Photo: Patrick Record/AP/Press Association Images

“The organisation that ignores the concerns of its community – particularly minority communities – does so at its own peril,” says chief Michael Meehan of the Berkeley Police Department, with the breezy, my-door-is-always-open candour you suspect he uses to winning effect at press conferences, on new recruits and at swearing-in ceremonies.

Coming from him, it’s more than a soundbite, though. In a California campus town famous for its intellectual left-wing leanings, Meehan is head of a force that looks very much like a paragon of progressive policing: Berkeley has been recruiting exclusively college-educated officers for the past 100 years and was the first American agency to submit itself to civilian oversight in the 1970s. And since 2010, Chief Meehan and his command staff have been engaged in an earnest project to expose the hidden hand of racial bias within their local police culture, using an approach that might just prove revolutionary for law-and-order policy everywhere.

Elsewhere in the States, meanwhile, it’s not so much that communities’ voices are being ignored by their police force but that their main source of concern is their police force. Ferguson, Missouri, for instance. In November 2014, when a grand jury decided not to indict Darren Wilson – the white officer who shot and killed unarmed black teenager Michael Brown on 9th August after the 18-year-old had robbed tobacco from a nearby store – it sparked rioting and looting in Ferguson and the rest of St Louis County, as well as tense protests in 170 other US cities.

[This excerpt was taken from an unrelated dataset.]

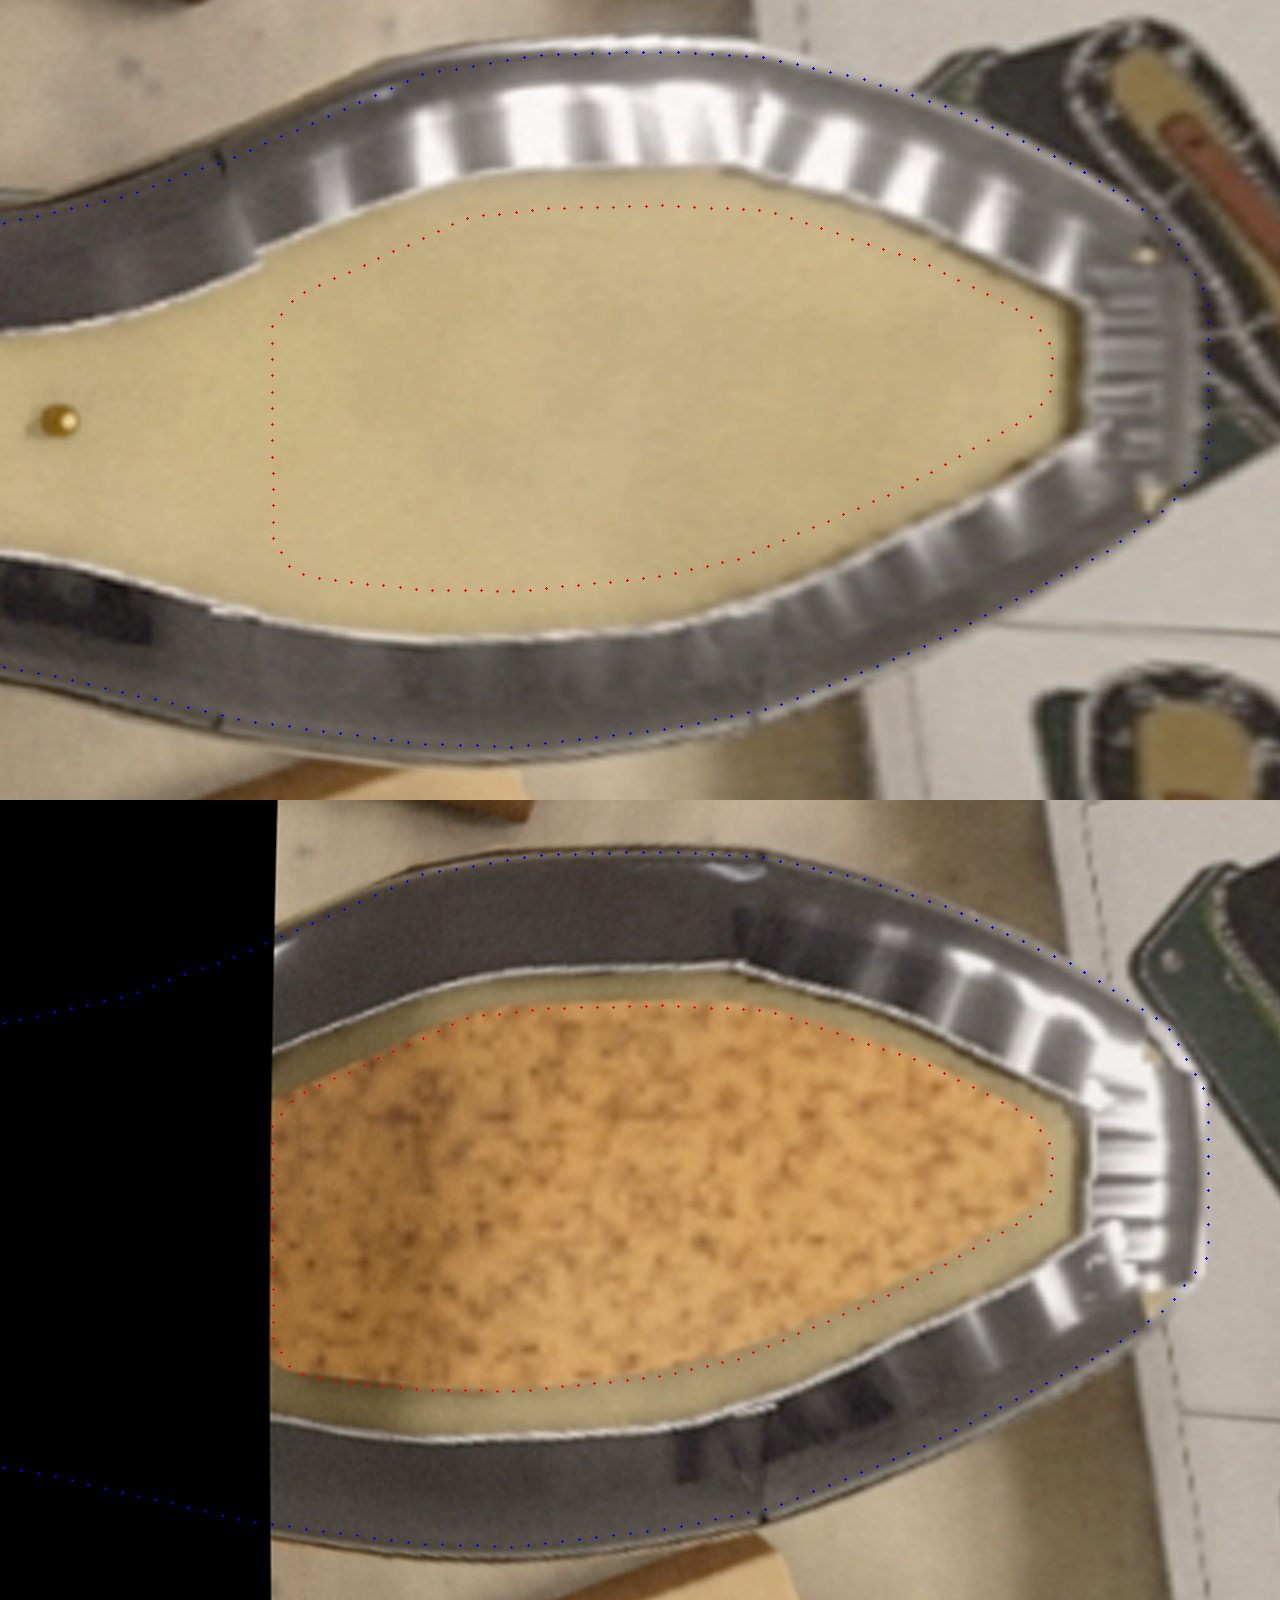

Two police officers might exhibit the exact same behaviour – and one could be biased and the other one not”

Amid intense media scrutiny and the FBI civil rights investigation triggered by Brown’s killing, focus fell on the Ferguson police’s handling of the tragedy: Brown’s body had been left in the street in sweltering heat for around four hours; PR circulated by Ferguson PD that emphasised the dead boy’s crime prior to his encounter with Wilson was heavily criticised as an attempt to mitigate the cold injustice of his death; and St Louis County PD’s use of tear gas to keep order, not to mention its quibbling over whether projectiles fired at protesters could be classed as ‘rubber bullets’, added fuel to the fire. While the conflagration raged, the image of Ferguson law enforcement projected to the rest of the world was that of an insular institution staffed by overwhelmingly white cops who were callously insensitive to the pain of the suburb’s 66 percent African-American population.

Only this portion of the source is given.